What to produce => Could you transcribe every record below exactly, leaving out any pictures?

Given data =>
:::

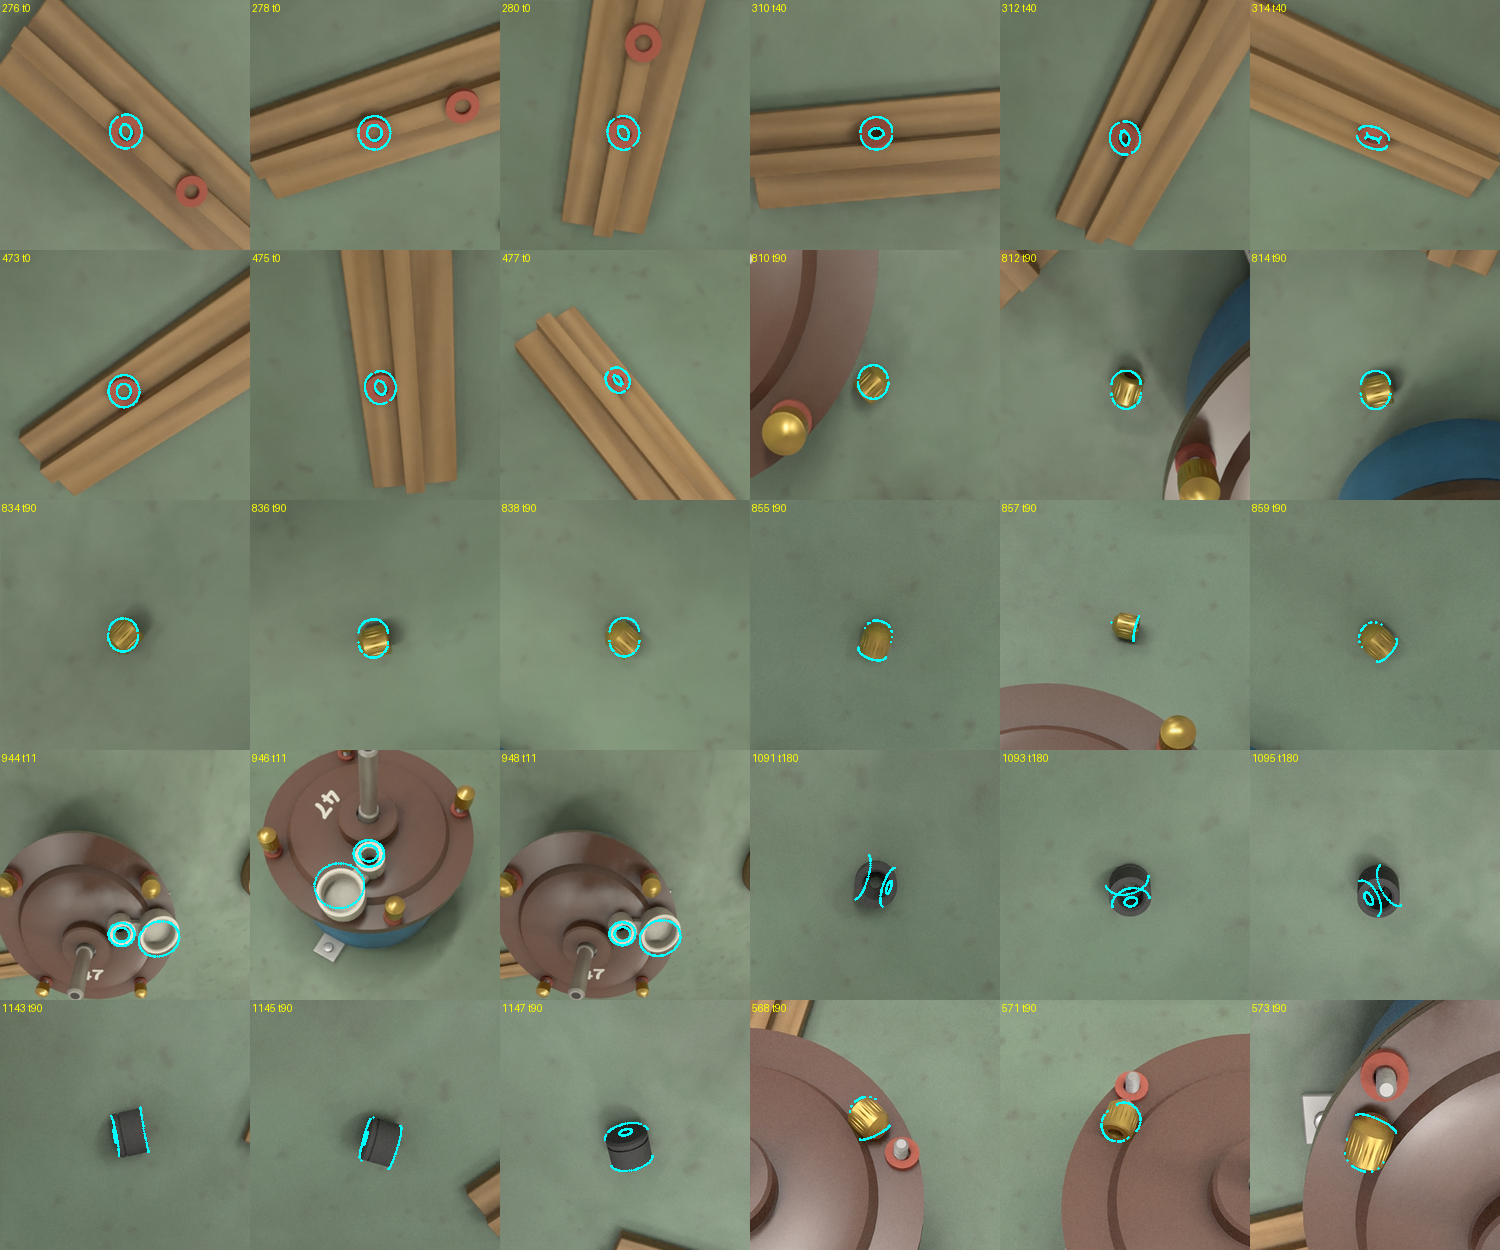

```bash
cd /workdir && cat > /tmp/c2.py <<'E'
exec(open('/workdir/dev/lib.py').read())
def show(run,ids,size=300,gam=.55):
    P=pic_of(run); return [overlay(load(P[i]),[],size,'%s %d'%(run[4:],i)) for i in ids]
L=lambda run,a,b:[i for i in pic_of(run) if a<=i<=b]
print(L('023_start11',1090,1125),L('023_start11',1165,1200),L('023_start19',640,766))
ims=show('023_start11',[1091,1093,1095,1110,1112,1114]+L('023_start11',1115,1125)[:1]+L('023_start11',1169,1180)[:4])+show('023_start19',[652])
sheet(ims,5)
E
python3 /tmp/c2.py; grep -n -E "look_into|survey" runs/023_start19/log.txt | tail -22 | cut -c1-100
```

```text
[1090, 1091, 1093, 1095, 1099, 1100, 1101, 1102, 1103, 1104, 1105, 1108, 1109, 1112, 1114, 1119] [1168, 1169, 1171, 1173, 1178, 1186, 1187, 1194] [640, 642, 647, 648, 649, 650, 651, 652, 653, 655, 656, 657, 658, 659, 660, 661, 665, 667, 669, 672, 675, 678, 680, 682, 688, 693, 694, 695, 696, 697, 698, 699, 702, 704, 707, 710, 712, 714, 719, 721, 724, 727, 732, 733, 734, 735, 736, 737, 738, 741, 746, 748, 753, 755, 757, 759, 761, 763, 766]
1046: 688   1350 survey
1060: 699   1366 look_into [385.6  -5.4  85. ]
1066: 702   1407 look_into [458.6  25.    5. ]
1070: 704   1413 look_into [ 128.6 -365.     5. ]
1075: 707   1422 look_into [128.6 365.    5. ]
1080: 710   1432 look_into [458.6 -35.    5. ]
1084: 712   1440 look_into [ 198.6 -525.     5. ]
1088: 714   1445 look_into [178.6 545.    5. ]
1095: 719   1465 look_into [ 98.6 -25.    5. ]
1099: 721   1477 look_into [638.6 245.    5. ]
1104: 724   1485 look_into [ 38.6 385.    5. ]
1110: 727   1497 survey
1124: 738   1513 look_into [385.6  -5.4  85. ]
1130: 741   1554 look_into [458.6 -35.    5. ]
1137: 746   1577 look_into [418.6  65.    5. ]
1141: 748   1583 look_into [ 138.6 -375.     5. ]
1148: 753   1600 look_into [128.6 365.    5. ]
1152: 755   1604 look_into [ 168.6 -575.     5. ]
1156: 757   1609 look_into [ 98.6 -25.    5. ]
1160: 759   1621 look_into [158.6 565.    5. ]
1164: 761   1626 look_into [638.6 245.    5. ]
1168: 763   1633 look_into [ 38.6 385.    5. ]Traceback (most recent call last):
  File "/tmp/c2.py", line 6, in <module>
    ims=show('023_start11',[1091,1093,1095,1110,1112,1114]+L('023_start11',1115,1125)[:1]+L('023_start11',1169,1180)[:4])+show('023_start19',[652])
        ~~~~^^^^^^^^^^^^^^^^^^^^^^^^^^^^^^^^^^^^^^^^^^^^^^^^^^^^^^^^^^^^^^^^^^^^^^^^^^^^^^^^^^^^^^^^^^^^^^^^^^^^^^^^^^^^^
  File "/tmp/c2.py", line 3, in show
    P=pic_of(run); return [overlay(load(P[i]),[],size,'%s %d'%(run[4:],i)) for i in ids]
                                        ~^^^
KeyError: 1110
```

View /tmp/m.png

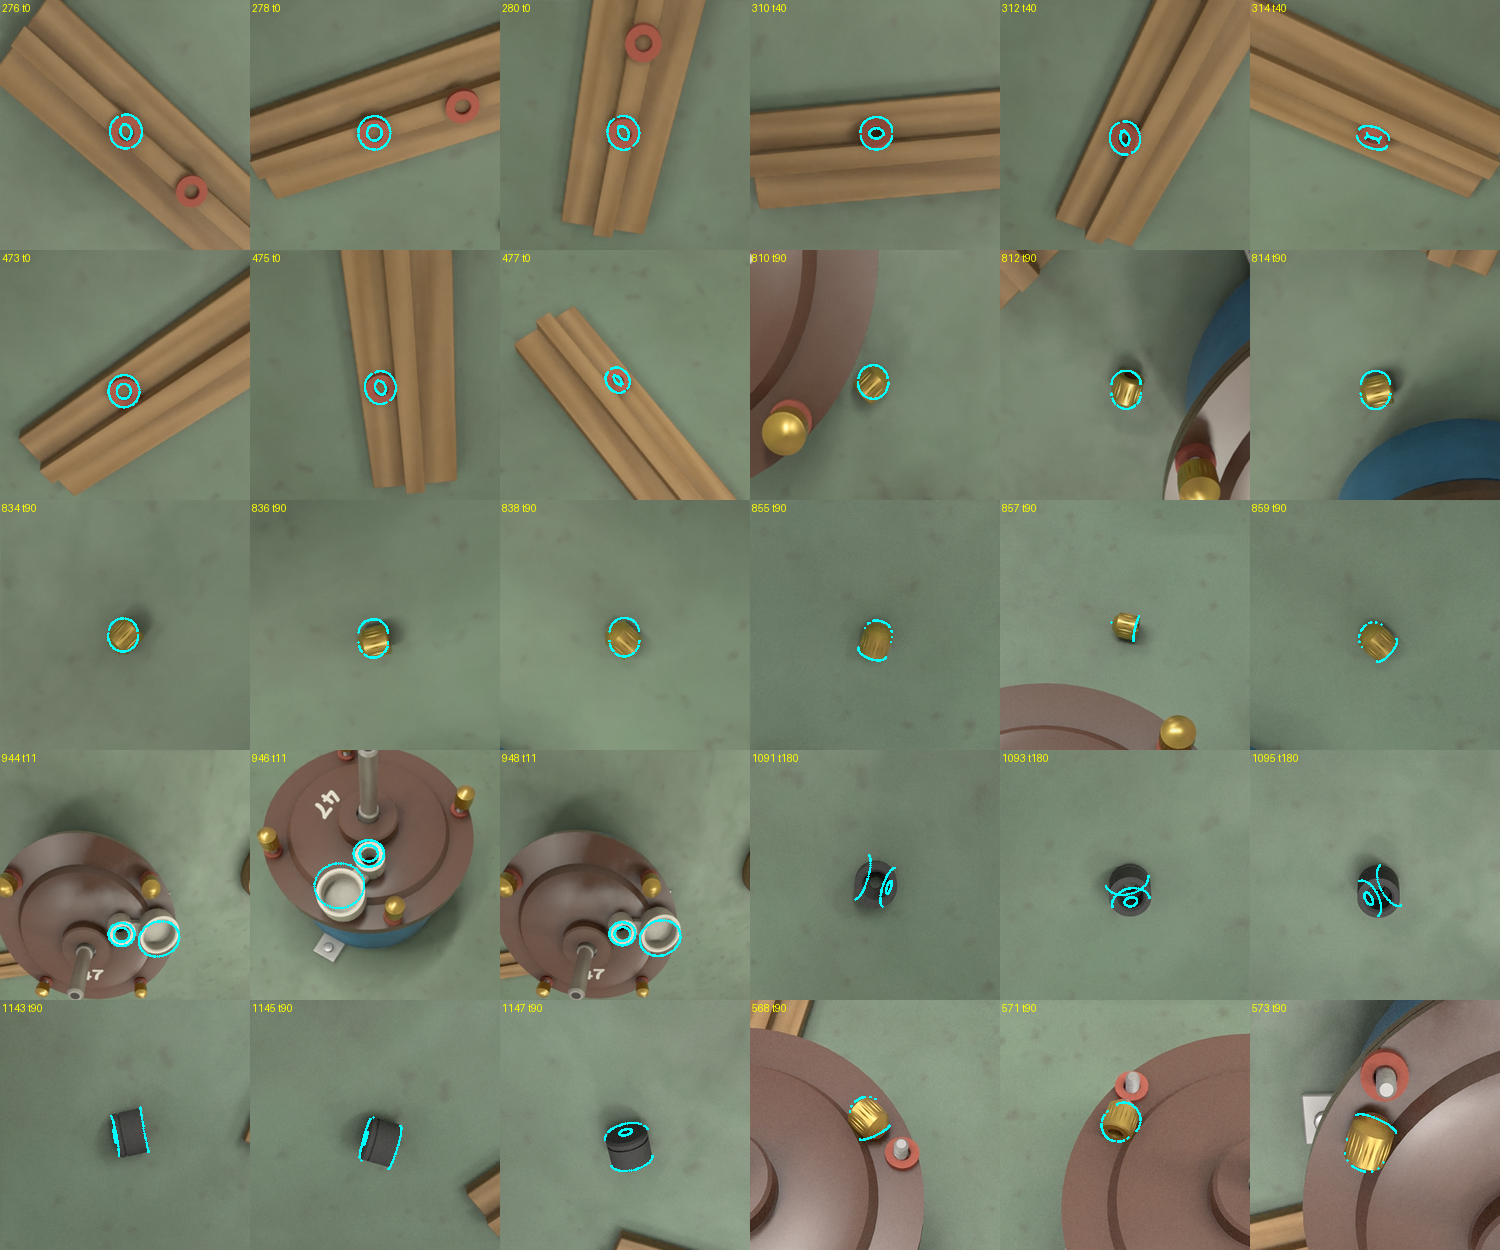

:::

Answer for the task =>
```bash
cd /workdir && cat > /tmp/c2.py <<'E'
exec(open('/workdir/dev/lib.py').read())
def show(run,ids,size=300,gam=.55):
    P=pic_of(run); return [overlay(load(P[i]),[],size,'%s %d'%(run[4:],i)) for i in ids]
L=lambda run,a,b:[i for i in pic_of(run) if a<=i<=b]
print(L('023_start11',1090,1125),L('023_start11',1165,1200),L('023_start19',640,766))
ims=show('023_start11',[1091,1093,1095,1110,1112,1114]+L('023_start11',1115,1125)[:1]+L('023_start11',1169,1180)[:4])+show('023_start19',[652])
sheet(ims,5)
E
python3 /tmp/c2.py; grep -n -E "look_into|survey" runs/023_start19/log.txt | tail -22 | cut -c1-100
```

```text
[1090, 1091, 1093, 1095, 1099, 1100, 1101, 1102, 1103, 1104, 1105, 1108, 1109, 1112, 1114, 1119] [1168, 1169, 1171, 1173, 1178, 1186, 1187, 1194] [640, 642, 647, 648, 649, 650, 651, 652, 653, 655, 656, 657, 658, 659, 660, 661, 665, 667, 669, 672, 675, 678, 680, 682, 688, 693, 694, 695, 696, 697, 698, 699, 702, 704, 707, 710, 712, 714, 719, 721, 724, 727, 732, 733, 734, 735, 736, 737, 738, 741, 746, 748, 753, 755, 757, 759, 761, 763, 766]
1046: 688   1350 survey
1060: 699   1366 look_into [385.6  -5.4  85. ]
1066: 702   1407 look_into [458.6  25.    5. ]
1070: 704   1413 look_into [ 128.6 -365.     5. ]
1075: 707   1422 look_into [128.6 365.    5. ]
1080: 710   1432 look_into [458.6 -35.    5. ]
1084: 712   1440 look_into [ 198.6 -525.     5. ]
1088: 714   1445 look_into [178.6 545.    5. ]
1095: 719   1465 look_into [ 98.6 -25.    5. ]
1099: 721   1477 look_into [638.6 245.    5. ]
1104: 724   1485 look_into [ 38.6 385.    5. ]
1110: 727   1497 survey
1124: 738   1513 look_into [385.6  -5.4  85. ]
1130: 741   1554 look_into [458.6 -35.    5. ]
1137: 746   1577 look_into [418.6  65.    5. ]
1141: 748   1583 look_into [ 138.6 -375.     5. ]
1148: 753   1600 look_into [128.6 365.    5. ]
1152: 755   1604 look_into [ 168.6 -575.     5. ]
1156: 757   1609 look_into [ 98.6 -25.    5. ]
1160: 759   1621 look_into [158.6 565.    5. ]
1164: 761   1626 look_into [638.6 245.    5. ]
1168: 763   1633 look_into [ 38.6 385.    5. ]Traceback (most recent call last):
  File "/tmp/c2.py", line 6, in <module>
    ims=show('023_start11',[1091,1093,1095,1110,1112,1114]+L('023_start11',1115,1125)[:1]+L('023_start11',1169,1180)[:4])+show('023_start19',[652])
        ~~~~^^^^^^^^^^^^^^^^^^^^^^^^^^^^^^^^^^^^^^^^^^^^^^^^^^^^^^^^^^^^^^^^^^^^^^^^^^^^^^^^^^^^^^^^^^^^^^^^^^^^^^^^^^^^^
  File "/tmp/c2.py", line 3, in show
    P=pic_of(run); return [overlay(load(P[i]),[],size,'%s %d'%(run[4:],i)) for i in ids]
                                        ~^^^
KeyError: 1110
```

View /tmp/m.png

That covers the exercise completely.